His lecture had ended a bit sooner than usual, the campus was stuffy, and the neem tree had better shade than the hostel lounge.

That’s all.

It wasn’t because he expected Rohan to show up.

It wasn’t like that.

Still, he checked the time twice while pretending to read.

Fifteen minutes passed.

No sign of the black hoodie. No headphone wires. No popcorn crinkles. No unnecessary humming.

Just silence.

Shiva turned a page in his textbook — again, without reading a single word. He stared at a formula for entropy like it would suddenly rearrange into something meaningful.

He tried to focus. He really tried.

But it was different today. The silence felt heavier, denser. Like a thick fog of what’s missing had settled around him.

He kept glancing toward the corner where Rohan usually appeared — the bend behind the mess block, the shortcut from the canteen.

Every small movement made his heart react before his head could.

Nothing.

Another ten minutes passed.

A group of juniors passed by, laughing about something that echoed too loudly in the quiet afternoon.

Shiva closed his book and sat still. Not reading. Not waiting. Just... sitting.

Still. Silent. Like a question with no answer.

He didn’t know why it bothered him so much. It was just one day. Maybe Rohan had class. Maybe he had plans. Maybe he forgot.

But forgetting?

That somehow made it worse.

For the past few days, Rohan had been there — annoying, loud, distracting — but there.

And even though Shiva never admitted it out loud, he'd started… expecting it.

The way you expect the sun to show up after 6:30, or the sound of the bell before lunch. It wasn’t dramatic. Just normal.
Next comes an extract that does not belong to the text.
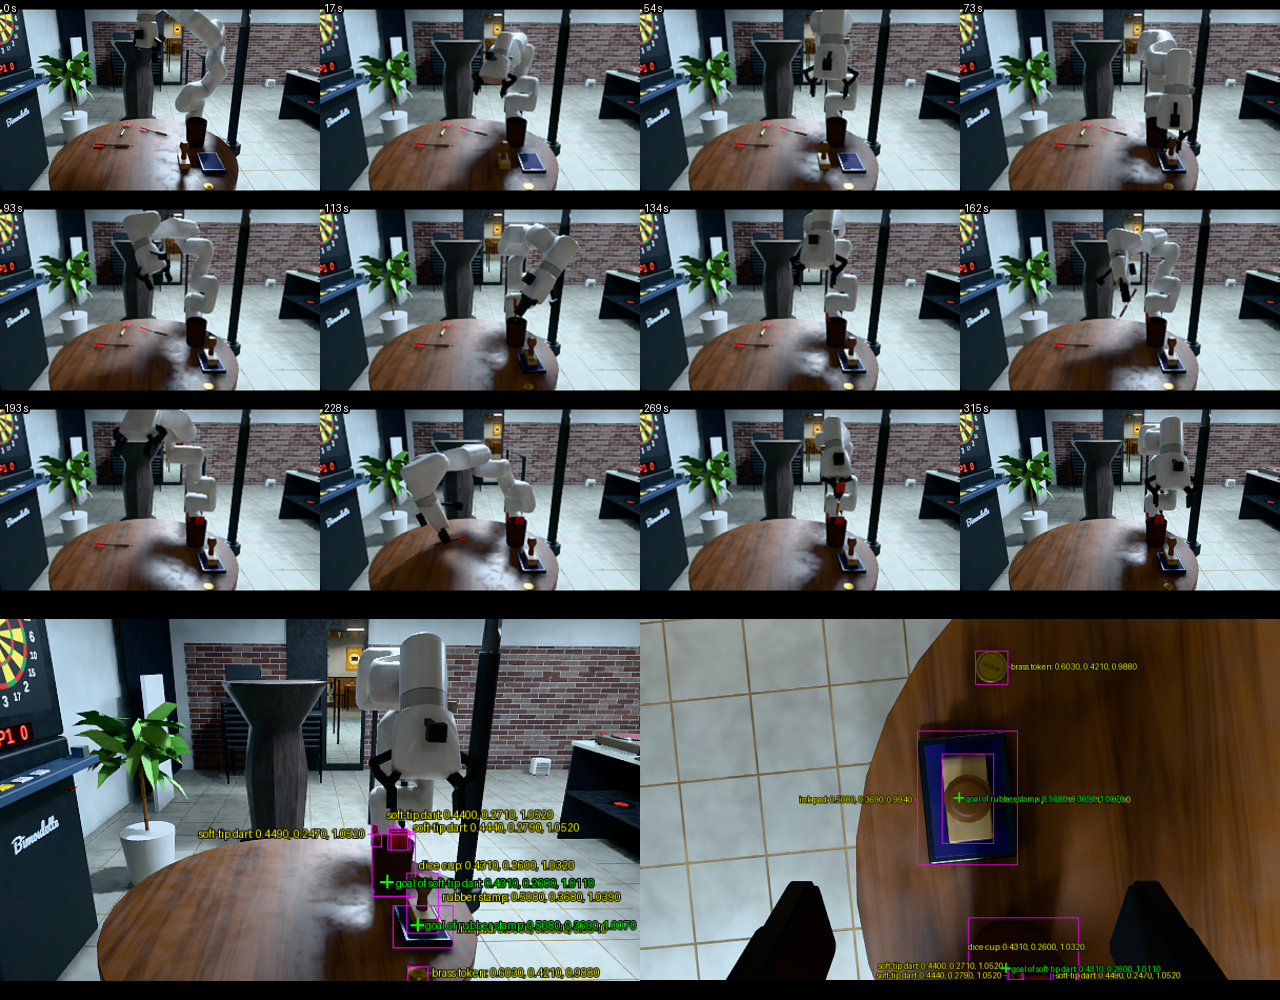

Now it felt like something had gone missing from his day, from his space.

From under the tree.

He stayed for almost half an hour, eyes on the page, seeing none of it.

Eventually, he left.

Not in a rush. Not with purpose.

Just… quietly. Like someone walking away from something they hoped would appear if they just waited a little longer.

And he hated that it made him feel something.

📖 Meanwhile…

Rohan sat on the floor in his living room, back against the sofa, phone face-down beside him.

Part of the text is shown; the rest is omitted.